Another ingredient absolutely essential to good songs is good music. And that you will find too in this songbook of Phil Ochs'. Music critic Josh Dunson, writing in the New York publication BROADSIDE, where Phil's songs -- and those of many of the new young songwriters -- first appeared, says Phil has created "some of the most beautiful tunes produced by topical singers to date. 'Bound For Glory,' the restrained and thoughtful tribute to Woody Guthrie; 'Lou Marsh,' the ballad of the New York Youth Board worker killed last year; and 'The Automation Song,' a deftly painted picture of the plight facing America's working man, all are moving and lasting compositions..." (Incidentally, it is in Phil's song about Woody that many listeners find most comparison to Woody's own songwriting; they in "Bound For Glory" the same spirit which pervades "This Land Is Your Land.")

These songs of Phil's and others in this book are already becoming quite well-known, through the singing of them by professional performers like Joe & Eddie, Joan Baez, Ronnie Gilbert, the New World Singers, and amateur groups and individuals, especially on college campuses, in various parts of the land. Quite a few have also been recorded, by the Goodtime Singers, Pete Seeger, Phil himself on Broadside Ballads Vol. 1 (Folkways), on Vanguard's "New Folks Vol. 2", and his solo Elektra album, "All The News That's Fit To Sing" ("Hey! these are good songs," Pete Seeger said after listening to Phil's L-P).

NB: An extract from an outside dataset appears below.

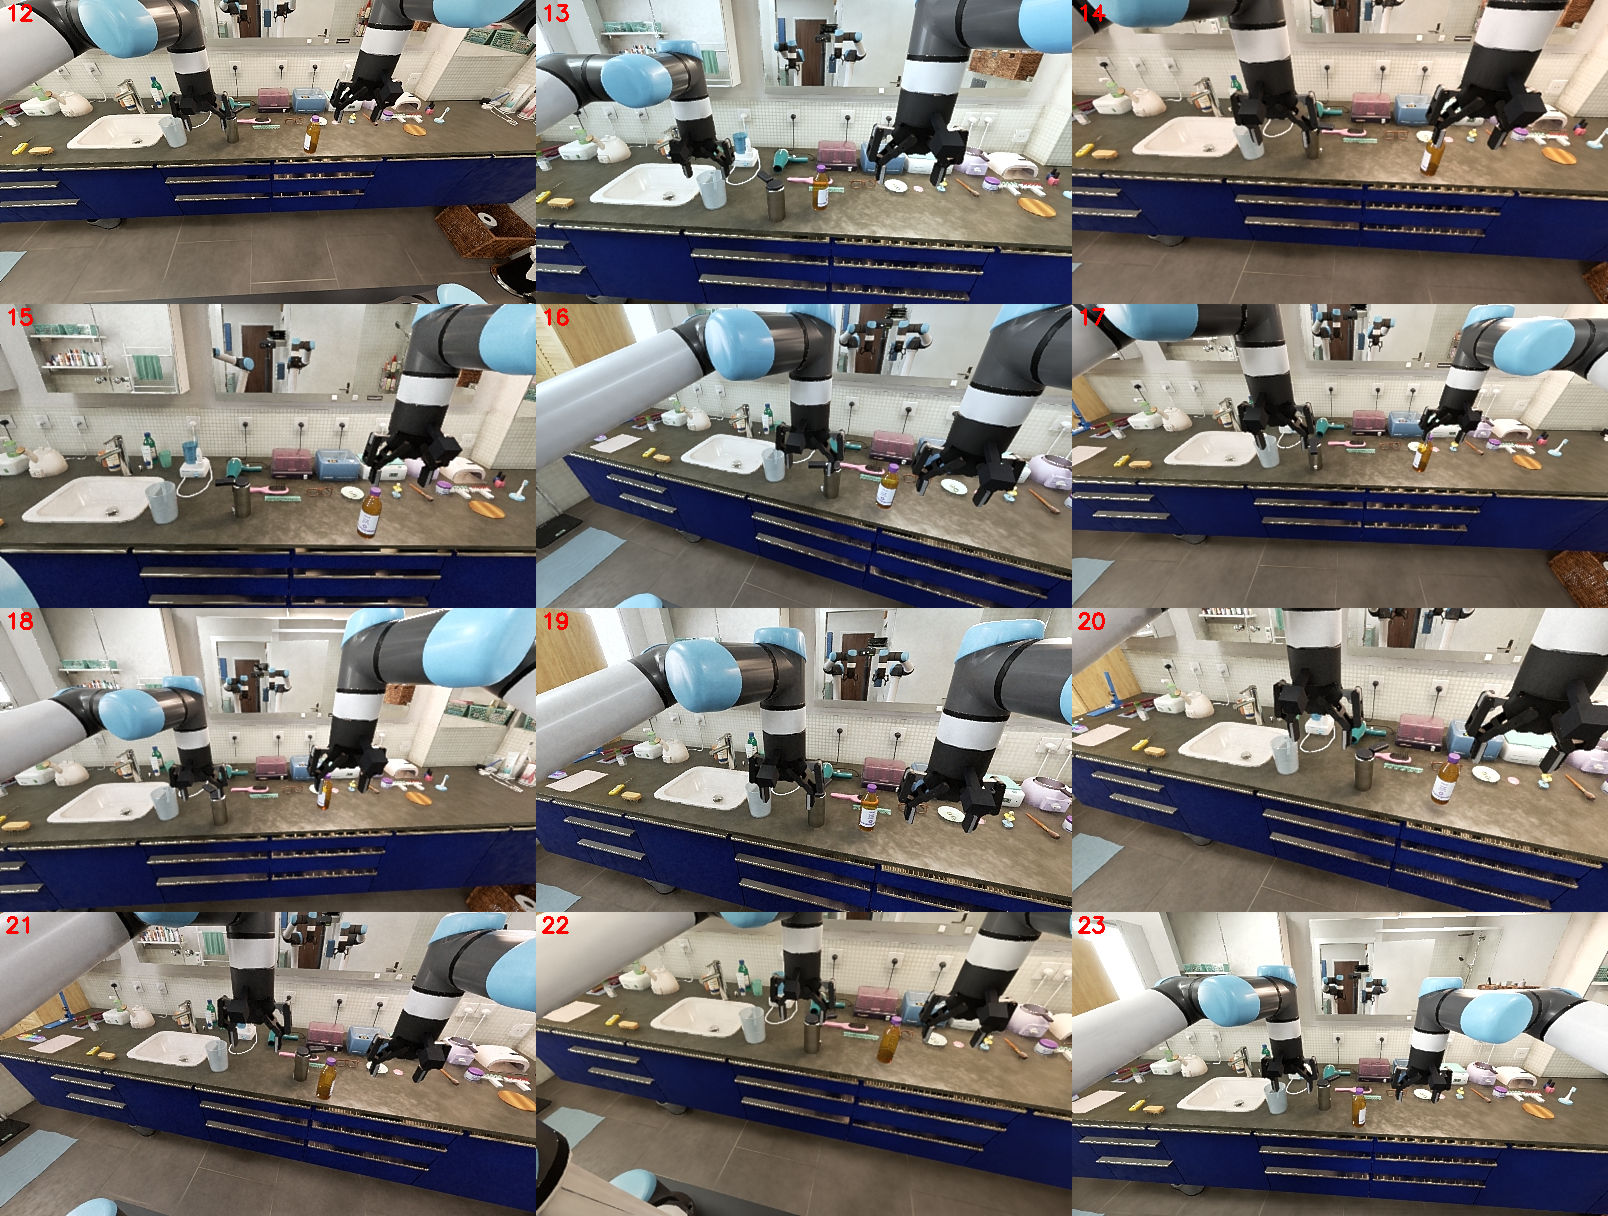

Phil, like Dylan and the others, is a "working" singer as well as a songwriter, earning a living by performing his own material. He has appeared at Town Hall and Carnegie Hall, has sung the circuit of clubs, haunts and coffeehouses. When he can, he travels for a firsthand look at the things he wants to write songs about; his Hazard, Kentucky, songs came out of several visits to the impoverished miners' families there; on a trip to Atlanta, Ga., he absorbed the feeling behind the Negro people's struggle for freedom.

What we have here is an admittedly condensed sketch of the forthright young American who created the songs in this book. You will get much more of a picture of him from the songs themselves. Read them, sing them, enjoy them, listen and learn from them.

(Mr. Friesen is a contributing editor of the topical folk music publication "BROADSIDE").